Jim Baen was certainly one of the greats, though I'm not sure I really knew how great until he was gone. I knew enough to have a sinking feeling in my stomach when I first heard he was dead, though. I doubt I'll ever be enough of a writer that I should regret not being able to submit to him, but as a reader I know I regret that he won't be there to support my favorite authors or find the guy who would be my favorite author once I got the chance to read him.

All in all, I just say, Jim Baen, nobody loved Science Fiction more or has done more to support what they loved.

s/The Past Through Tomorrow/Expanded Universe/;

I remember where I was when I heard that Heinlein had died; it was May 8, 1988 (my eighteenth birthday), and I had just gotten back from the bookstore, where I had gone to purchase To Sail Beyond the Sunset, which had just come out in paperback. When I got back home, I was just about to start reading it when I found out the news. So my reaction wasn't "I'll never have New Heinlein again!" so much as "I'm about to read Heinlein's Last Book." And then it was largely about cheating death, which was neat.

Today, I purchased The World Turned Upside Down but since it's my only copy, I'm probably going to have to read it before I can give it away. And who knows, maybe my world needs to be turned upside down.

Two copies of TWTUD are on their way to me now.
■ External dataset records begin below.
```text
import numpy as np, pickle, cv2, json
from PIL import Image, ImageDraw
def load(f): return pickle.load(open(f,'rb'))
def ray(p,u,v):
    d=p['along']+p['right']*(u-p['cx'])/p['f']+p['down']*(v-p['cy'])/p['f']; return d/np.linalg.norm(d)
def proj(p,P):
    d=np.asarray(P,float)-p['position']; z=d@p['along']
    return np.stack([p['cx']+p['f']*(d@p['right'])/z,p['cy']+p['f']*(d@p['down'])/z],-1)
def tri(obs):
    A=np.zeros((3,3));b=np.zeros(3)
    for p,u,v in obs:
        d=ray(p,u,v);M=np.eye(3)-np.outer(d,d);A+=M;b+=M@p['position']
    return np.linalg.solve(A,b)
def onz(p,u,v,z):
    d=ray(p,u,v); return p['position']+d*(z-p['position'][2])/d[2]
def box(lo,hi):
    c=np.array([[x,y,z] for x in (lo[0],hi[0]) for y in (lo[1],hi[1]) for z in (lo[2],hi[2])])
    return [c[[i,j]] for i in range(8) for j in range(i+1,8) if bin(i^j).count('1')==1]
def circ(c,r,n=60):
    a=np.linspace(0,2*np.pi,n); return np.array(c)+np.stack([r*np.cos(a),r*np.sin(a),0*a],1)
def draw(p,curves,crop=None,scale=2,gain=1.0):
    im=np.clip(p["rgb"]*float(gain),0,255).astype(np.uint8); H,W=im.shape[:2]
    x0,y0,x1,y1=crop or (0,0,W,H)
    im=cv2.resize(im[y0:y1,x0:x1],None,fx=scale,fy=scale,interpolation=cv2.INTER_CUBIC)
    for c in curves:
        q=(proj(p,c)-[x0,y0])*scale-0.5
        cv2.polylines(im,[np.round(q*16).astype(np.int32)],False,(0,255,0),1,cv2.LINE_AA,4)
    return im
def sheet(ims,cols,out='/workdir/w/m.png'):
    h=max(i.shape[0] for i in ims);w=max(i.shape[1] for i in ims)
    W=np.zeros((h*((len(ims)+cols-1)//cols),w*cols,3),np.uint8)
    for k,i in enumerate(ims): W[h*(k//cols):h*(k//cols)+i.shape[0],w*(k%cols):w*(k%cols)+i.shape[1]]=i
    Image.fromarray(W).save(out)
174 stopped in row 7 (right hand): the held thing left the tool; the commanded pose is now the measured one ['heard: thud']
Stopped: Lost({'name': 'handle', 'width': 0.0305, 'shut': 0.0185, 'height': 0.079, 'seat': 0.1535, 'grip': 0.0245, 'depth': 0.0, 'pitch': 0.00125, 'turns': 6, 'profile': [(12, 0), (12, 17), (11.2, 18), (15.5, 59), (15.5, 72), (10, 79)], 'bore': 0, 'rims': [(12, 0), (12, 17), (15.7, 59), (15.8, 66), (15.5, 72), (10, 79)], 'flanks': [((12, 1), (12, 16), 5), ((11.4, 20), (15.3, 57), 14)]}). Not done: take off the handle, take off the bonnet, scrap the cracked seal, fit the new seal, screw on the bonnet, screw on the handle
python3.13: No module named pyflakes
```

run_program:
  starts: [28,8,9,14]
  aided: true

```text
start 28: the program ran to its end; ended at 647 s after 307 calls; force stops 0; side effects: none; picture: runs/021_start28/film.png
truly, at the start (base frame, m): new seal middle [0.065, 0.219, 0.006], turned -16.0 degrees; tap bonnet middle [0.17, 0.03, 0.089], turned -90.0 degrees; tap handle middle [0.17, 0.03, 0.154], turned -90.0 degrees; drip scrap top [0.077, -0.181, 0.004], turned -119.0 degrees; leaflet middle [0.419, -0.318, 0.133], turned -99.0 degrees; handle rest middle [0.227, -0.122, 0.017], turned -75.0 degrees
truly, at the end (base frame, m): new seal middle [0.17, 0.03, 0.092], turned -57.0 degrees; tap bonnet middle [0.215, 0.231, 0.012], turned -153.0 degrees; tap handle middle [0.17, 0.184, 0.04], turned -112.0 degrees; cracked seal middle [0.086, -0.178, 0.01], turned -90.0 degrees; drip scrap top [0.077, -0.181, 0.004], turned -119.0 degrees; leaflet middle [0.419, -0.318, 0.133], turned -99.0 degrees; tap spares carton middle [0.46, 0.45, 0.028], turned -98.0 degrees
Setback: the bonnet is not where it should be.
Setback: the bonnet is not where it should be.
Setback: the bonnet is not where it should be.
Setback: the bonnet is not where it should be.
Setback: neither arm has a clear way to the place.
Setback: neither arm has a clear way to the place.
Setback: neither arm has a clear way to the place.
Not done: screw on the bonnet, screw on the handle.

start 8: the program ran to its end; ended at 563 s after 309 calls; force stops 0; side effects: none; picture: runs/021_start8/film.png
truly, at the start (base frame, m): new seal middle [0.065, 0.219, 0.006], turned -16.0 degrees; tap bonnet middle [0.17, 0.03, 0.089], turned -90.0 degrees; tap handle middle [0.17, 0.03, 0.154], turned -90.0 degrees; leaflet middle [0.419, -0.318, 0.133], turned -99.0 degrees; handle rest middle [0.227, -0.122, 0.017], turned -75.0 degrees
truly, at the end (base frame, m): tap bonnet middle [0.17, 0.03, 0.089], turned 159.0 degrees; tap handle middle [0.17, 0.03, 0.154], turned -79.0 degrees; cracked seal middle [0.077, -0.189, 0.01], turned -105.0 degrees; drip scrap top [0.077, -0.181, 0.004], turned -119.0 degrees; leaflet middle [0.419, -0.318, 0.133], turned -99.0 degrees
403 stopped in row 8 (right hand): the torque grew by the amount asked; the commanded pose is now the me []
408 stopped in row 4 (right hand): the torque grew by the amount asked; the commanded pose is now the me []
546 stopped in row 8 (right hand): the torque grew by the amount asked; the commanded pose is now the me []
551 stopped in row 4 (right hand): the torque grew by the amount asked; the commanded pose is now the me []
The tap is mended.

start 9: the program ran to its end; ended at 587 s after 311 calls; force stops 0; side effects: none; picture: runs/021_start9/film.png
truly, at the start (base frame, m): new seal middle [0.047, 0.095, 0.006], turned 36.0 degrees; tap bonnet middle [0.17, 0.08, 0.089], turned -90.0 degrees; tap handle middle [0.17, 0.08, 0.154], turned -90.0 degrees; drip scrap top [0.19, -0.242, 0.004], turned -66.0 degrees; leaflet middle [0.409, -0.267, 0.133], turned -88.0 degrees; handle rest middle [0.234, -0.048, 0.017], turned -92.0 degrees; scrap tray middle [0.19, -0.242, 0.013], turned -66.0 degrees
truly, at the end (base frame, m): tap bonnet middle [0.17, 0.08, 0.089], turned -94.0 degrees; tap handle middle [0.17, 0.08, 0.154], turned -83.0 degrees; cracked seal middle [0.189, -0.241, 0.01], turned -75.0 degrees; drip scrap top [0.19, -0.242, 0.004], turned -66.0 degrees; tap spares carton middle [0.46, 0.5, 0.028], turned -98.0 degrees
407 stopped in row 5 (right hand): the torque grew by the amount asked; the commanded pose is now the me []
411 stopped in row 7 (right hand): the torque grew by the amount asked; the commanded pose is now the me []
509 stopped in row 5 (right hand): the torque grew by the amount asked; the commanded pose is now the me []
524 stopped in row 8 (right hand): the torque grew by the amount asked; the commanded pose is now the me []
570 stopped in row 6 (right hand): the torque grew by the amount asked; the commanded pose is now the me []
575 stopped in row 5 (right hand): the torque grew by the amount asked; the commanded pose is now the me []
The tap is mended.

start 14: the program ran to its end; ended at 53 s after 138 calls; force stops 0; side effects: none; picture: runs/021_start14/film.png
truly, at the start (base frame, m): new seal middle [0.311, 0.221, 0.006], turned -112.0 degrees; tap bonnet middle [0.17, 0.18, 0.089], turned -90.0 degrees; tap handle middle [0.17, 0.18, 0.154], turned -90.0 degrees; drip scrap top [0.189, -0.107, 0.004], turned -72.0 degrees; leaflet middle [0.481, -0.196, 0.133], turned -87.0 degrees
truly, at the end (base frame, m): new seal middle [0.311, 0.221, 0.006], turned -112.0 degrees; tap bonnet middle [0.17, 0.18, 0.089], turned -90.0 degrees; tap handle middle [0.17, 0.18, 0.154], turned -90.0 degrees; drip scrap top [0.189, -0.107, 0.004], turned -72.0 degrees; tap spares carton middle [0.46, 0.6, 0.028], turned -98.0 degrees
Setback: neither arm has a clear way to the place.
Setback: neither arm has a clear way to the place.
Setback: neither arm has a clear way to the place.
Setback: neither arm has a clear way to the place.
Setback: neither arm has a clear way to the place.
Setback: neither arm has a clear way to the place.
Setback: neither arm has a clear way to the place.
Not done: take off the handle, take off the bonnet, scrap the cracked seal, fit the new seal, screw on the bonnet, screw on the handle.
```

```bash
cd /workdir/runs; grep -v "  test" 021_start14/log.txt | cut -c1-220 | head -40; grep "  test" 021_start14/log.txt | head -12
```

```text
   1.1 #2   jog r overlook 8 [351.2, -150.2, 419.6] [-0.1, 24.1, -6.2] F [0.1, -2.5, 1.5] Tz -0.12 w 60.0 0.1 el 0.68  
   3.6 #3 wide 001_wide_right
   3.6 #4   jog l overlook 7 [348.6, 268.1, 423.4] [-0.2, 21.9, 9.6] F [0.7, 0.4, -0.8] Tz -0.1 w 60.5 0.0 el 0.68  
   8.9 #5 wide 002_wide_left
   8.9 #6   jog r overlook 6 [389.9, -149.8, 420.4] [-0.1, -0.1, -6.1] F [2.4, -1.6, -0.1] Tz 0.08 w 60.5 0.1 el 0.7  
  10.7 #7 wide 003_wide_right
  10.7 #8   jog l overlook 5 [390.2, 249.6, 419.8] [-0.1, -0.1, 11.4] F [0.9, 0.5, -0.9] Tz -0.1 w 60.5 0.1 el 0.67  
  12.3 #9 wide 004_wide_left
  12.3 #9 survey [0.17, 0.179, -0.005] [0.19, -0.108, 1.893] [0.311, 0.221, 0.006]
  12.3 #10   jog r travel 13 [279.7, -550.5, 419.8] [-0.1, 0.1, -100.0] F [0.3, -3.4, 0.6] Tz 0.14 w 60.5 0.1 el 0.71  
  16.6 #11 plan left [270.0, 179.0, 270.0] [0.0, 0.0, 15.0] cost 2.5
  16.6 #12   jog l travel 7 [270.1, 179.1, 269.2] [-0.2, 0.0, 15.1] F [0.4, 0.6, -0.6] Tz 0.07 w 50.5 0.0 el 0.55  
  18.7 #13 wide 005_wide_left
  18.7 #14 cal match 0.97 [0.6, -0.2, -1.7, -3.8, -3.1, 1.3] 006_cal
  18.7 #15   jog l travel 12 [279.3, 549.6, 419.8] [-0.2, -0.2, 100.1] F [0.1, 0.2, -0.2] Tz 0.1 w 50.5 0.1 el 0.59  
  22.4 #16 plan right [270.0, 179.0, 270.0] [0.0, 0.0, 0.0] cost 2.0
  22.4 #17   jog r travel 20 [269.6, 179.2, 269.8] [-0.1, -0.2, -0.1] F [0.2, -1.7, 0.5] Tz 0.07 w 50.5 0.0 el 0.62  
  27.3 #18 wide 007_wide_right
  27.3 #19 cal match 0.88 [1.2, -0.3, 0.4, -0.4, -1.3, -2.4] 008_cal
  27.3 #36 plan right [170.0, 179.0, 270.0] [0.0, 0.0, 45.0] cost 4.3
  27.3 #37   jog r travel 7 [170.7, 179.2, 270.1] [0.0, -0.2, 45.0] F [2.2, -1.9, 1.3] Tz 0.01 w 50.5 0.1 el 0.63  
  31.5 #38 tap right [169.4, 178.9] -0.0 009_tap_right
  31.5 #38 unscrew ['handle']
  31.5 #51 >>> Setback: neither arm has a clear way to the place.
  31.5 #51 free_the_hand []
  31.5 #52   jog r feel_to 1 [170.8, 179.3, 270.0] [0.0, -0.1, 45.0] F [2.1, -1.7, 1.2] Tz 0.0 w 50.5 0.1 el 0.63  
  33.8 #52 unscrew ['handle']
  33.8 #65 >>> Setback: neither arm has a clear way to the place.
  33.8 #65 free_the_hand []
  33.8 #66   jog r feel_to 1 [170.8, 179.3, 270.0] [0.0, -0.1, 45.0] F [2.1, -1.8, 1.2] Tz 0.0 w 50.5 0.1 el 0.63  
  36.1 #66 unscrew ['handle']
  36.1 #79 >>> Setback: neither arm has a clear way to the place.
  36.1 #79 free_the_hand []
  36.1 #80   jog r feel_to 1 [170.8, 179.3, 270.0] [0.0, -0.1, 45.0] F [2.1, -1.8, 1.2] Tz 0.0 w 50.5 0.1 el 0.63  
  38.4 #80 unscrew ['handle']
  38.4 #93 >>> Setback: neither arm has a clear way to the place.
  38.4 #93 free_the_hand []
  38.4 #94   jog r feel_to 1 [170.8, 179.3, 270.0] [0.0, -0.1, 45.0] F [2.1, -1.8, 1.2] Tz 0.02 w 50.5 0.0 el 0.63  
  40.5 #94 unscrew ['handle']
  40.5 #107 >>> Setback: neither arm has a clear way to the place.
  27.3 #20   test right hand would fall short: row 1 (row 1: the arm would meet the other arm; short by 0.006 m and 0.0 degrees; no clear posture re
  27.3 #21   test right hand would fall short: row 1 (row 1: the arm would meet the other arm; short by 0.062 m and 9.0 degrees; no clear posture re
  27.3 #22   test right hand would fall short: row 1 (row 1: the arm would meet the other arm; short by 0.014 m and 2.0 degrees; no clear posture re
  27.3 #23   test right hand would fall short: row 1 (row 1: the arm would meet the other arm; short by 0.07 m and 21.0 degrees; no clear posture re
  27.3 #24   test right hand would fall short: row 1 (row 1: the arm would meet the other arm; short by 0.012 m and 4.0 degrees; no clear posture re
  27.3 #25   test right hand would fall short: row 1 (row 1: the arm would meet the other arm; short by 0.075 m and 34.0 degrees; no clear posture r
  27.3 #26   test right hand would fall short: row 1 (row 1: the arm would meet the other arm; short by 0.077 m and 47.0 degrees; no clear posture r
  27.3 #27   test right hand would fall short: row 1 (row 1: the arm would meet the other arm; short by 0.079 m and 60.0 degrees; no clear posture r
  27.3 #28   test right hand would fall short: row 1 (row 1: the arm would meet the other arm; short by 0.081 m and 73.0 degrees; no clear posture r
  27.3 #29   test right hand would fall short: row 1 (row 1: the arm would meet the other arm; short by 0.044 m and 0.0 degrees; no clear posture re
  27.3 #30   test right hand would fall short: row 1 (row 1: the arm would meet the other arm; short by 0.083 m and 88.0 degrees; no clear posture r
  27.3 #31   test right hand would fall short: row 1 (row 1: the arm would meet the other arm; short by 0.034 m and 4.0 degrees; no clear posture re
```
One will be shared between myself and my girlfriend (to whom I sent a link to this essay - it touched her as deeply as it did me, and probably more, because she's been a lifelong Heinlein fan), and the other will be my "lending copy". I have just-recently-teenaged siblings (to one of which I attempted to introduce to SF with Ender's Game a few years back, but she might have been too young then), and friends who always appreciate good stories, and new authors...

Thanks for pointing us at that, Eric. His legacy will live on, and I'm still expecting to buy a Baen book with "Eric Burns" on the cover someday...

For a few years, I was a science fiction fan. Then, I just - stopped. Not so much out of losing interest, as out of a feeling that all of the really great work had been done already, and that I could always wait until the next.

And then, one day, I picked up a book by one of those up-and-coming authors who Jim Baen worked so hard to endorse, and it blew my mind (and, incidentally, introduced me to the world of webcomics, as the author is a big fan of Sluggy Freelance). After that, SF turned into a living genre for me - one where I could look around and find something new - Bujold, Weber, Ringo, or some new - or old - writer that I'd never heard of.

Jim Baen made that possible. Plus, of course, he made it a lot simpler by letting me buy books online without waiting for shipping, but that's sort of besides the point. His work helped turn my world back upside down.

Having never heard of the man nor gardnered much interest in Science Fiction (which shocks a lot of people because apparently scientists are often the hugest (?) science fiction fans), I give him this compliment: I wish I could be known like him in this way.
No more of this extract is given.